If to this point everything had been familiar, right down to Tim’s showing him the pill bottle and even the cardboard box it came in—DELYSID (LSD 25), it read across the label, PHYSICIAN’S SAMPLE, and below it, in capital letters, POISON—nothing beyond that felt even remotely recognizable. The lights dimmed. Tim switched the record to some sort of repetitive Indian music—a raga, somebody said—which was nothing but a nagging presence that went on nagging for what seemed an eternity, and then the drug began to come on, rolling through him like waves mounting successively along an infinite beach.
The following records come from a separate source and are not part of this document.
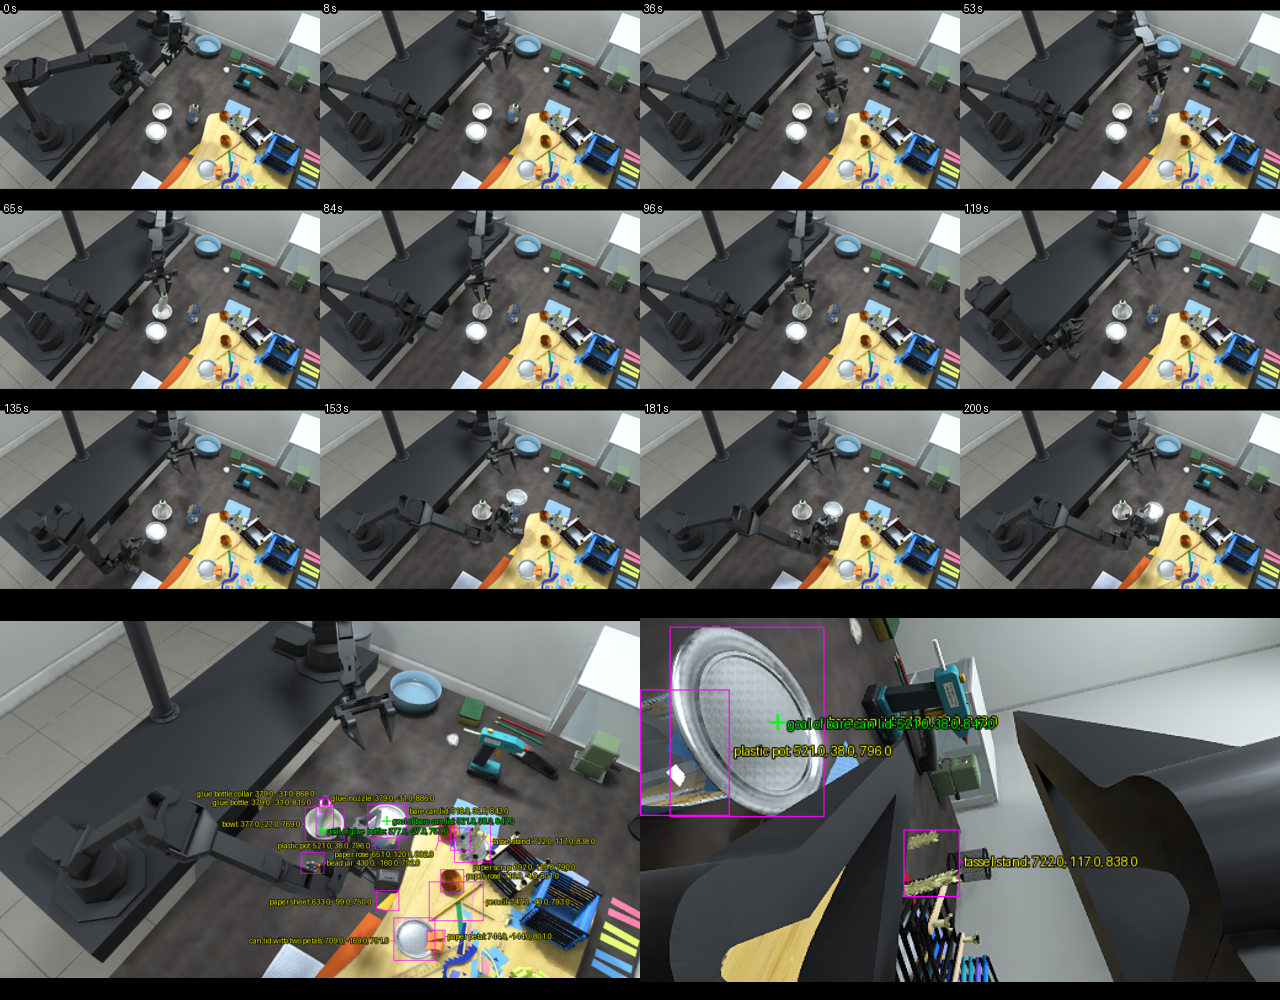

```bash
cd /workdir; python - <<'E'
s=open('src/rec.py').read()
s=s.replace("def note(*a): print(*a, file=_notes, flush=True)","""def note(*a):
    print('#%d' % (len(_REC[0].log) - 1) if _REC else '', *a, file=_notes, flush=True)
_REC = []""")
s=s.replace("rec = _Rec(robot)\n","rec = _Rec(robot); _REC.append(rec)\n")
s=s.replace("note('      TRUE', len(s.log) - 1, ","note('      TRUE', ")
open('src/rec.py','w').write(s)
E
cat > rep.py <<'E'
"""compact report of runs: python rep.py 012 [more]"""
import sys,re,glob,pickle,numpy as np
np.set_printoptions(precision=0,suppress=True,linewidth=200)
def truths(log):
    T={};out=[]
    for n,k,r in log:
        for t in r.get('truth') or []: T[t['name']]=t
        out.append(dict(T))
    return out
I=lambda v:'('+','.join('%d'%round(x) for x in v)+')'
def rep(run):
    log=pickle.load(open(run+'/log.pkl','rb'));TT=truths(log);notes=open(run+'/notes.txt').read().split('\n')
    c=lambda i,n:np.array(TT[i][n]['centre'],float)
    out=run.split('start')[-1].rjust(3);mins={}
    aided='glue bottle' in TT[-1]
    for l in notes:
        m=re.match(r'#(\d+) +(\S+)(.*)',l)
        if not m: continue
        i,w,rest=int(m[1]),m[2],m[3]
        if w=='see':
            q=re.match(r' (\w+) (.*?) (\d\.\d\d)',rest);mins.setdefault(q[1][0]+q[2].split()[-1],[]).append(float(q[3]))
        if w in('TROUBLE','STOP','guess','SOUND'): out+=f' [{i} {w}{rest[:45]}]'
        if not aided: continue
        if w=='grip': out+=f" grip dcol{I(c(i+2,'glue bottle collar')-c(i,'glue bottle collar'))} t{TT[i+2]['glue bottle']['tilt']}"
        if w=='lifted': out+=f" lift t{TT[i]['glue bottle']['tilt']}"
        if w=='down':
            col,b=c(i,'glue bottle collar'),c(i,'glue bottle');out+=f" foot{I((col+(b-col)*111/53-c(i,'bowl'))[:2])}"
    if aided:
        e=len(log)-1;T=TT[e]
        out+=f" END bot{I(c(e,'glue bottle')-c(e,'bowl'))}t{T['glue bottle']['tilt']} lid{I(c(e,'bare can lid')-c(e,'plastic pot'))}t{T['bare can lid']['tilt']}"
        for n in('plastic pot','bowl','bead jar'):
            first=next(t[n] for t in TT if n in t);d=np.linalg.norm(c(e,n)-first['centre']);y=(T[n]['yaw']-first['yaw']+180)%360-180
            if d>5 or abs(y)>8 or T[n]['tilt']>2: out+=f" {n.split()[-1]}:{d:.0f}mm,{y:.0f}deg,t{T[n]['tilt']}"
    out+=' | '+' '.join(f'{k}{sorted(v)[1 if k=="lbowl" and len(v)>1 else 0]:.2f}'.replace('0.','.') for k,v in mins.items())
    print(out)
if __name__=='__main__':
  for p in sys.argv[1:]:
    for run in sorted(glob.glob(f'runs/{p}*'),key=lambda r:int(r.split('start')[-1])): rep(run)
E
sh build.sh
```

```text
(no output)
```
Joanie was there and then she wasn’t, vanished into her own world. Things began to move, but in no delicate way, not the way it’d been the last time, but violently, in screaming ribbons of color, all of it slicing at him till everything visible was sucked down inside him in a free fall that would not and could not end. There was no sex. No touching. No bodies. He was all mind and his mind was a very rough customer, pounding his consciousness into submission, stingy with the glory, stingier with the heights, showing only what he’d suppressed all his life for the very good and excellent reason that to see it, know it, feel it in his innermost being, would destroy him. Images slammed down like heavy sashes shutting one after the other only to open up on the next and the next after that, control a joke, personality a hoax and schizophrenia the only realistic outcome because they didn’t call these drugs psychotomimetics for nothing, did they? Of course, of course. He was losing his mind and what other result could he have expected?